Jamie is introduced here of course, and it would be interesting to have seen this story without any idea that he was going to join the TARDIS crew at the end, because that event is never signposted, meaning that his addition to the crew would be a complete surprise. Jamie is only one of several Highlanders encountered by the Doctor, Ben and Polly. The others include Alexander, who is shot down early on; the Laird Colin McLaren, and his daughter Kirsty, who actually stands out as more memorable in this particular story. Jamie is paired up with Ben for much of the middle episodes, and does little of note. At the end of the story the Doctor picks Jamie out as his ersatz Bonnie Prince Charlie in order to trick Grey and Trask, but this is probably the only real thing of note that Jamie does until the end of part four when he sneaks back to the mainland to help the Doctor, Ben and Polly. Considering what an outstanding and long-serving companion he turned out to be, I’m grateful that the production team saw potential in his character and included him in the crew.
And of course, there’s another strong showing for those criminally underrated companions, Ben and Polly. Ben is his usual outspoken self, protesting his innocence to Lieutenant Ffinch and his Sergeant and arguing for the protection of the Highland prisoners. He befriends Jamie and McLaren rather easily while both are locked up and transported to Trask’s ship, and is repaid for his friendship when McLaren saves him from being lynched by McKay on board the Annabelle. Defiant to the end, Ben plays along with Grey during the initial attempt to force the Highlanders to sign the indentured servitude contracts, only to tear them apart when he gets to them. He’s dragged under the ship on ropes for his troubles, and puts his sailor training to good use by promptly escaping and then swimming to shore through a cold foggy bay. It’s an impressive showing for Ben, who is at his most resourceful.
But then the same is true of Polly, who has to have her finest hour here as well. Part of that strong showing no doubt comes from pairing her up with Kirsty, who is inclined to give in far too easily, meaning that Polly doesn’t have Ben or the Doctor to fall back on for support and instead has to take the lead in forming a plan to rescue her friends. It’s tremendously enjoyable to listen to Polly blackmail Ffinch as she clearly relishes bullying the man after the way he treated her friends. Indeed, she puts her “understanding” with him to good use on several occasions. Her plan to disguise herself and Kirsty as orange sellers is good as far as it goes, but would have come to nothing if not for the Doctor’s intervention. Still, she has to be given a lot of credit for trying, and for being unwilling to stay behind when the Doctor and Ben head out to the Annabelle with a rowboat full of weapons. A ship full of men fighting with swords and pistols isn’t my idea of a good place to be, but Polly is willing to risk the danger to help people she’s barely met, and that certainly speaks volumes for her strong moral character.

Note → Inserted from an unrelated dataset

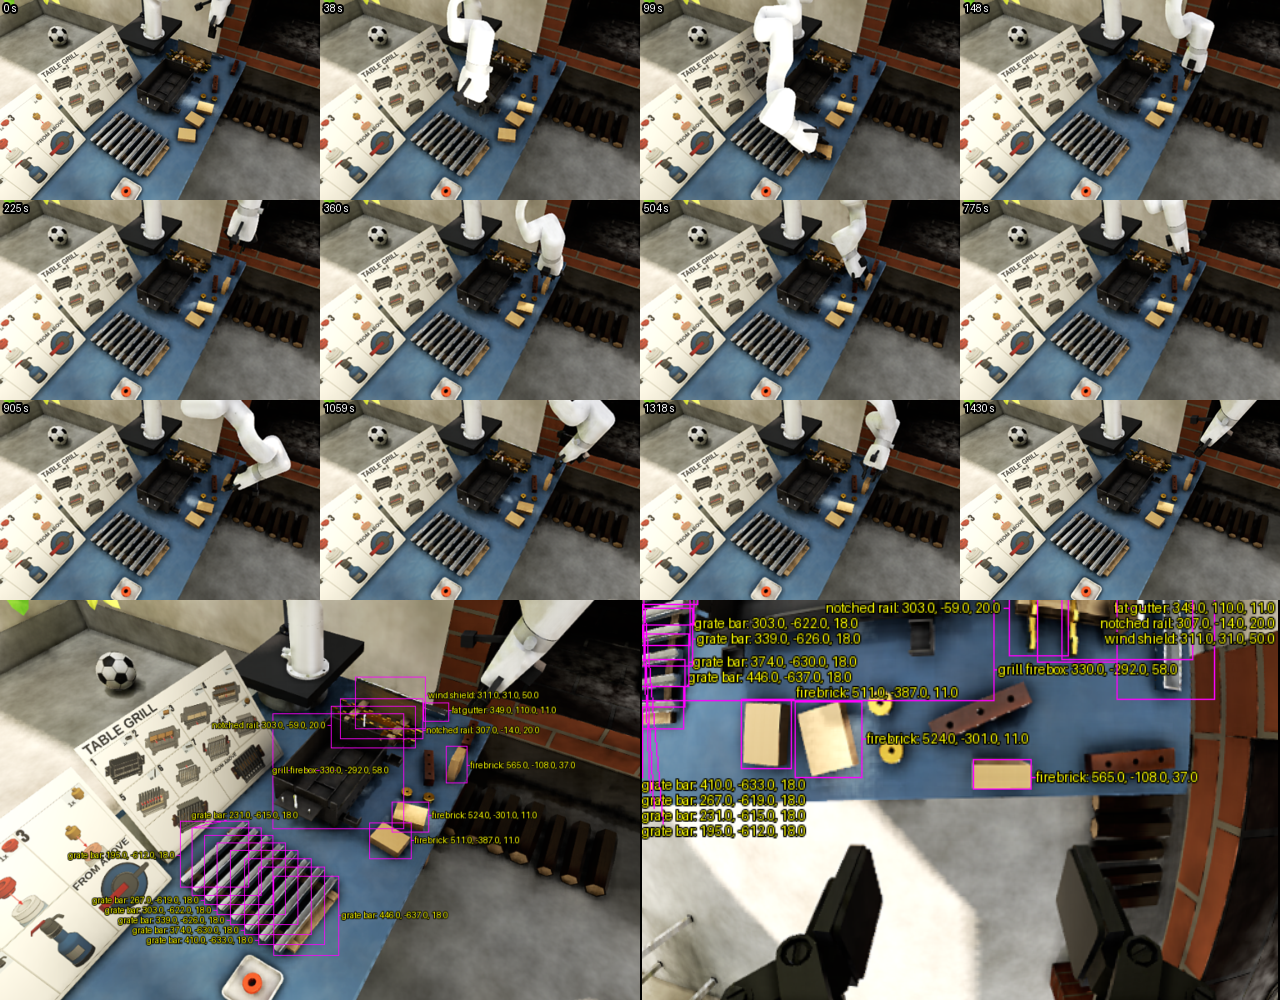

Moving on to the villains of the piece, I have to admit they’re small fry compared to some of the Doctor’s adversaries, but I honestly find that quite refreshing. Solicitor Grey is a man motivated by greed, but he’s neither a megalomaniac nor a power-mad alien. He just wants more money than he can earn legally, and is not above using his office for some shady dealings. His clerk, Perkins, is a rather meek man generally, who is pushed around by Grey and Trask and is clearly afraid of them. He would merit some sympathy for this, if not for the fact that he is in fact a bully himself when given the opportunity. He certainly pressures Polly and Kirsty at one point into spending time in his company. He’s a nasty little man, and nothing more. Trask is tremendously entertaining with his “arrrrs” and his loud obnoxious behavior. He’s the most dangerous of the three physically, and in the end puts up a fight rather than surrender as Grey and Perkins do.
I really enjoy “The Highlanders”. It’s really a shame that it doesn’t exist in the archives for us to enjoy in its entirety, pictures and all. It’s a rather atypical historical, and it’s a pity that it was the last one, since I enjoyed Troughton’s approach to the genre and would love to have seen more from him. This story is well worth your time.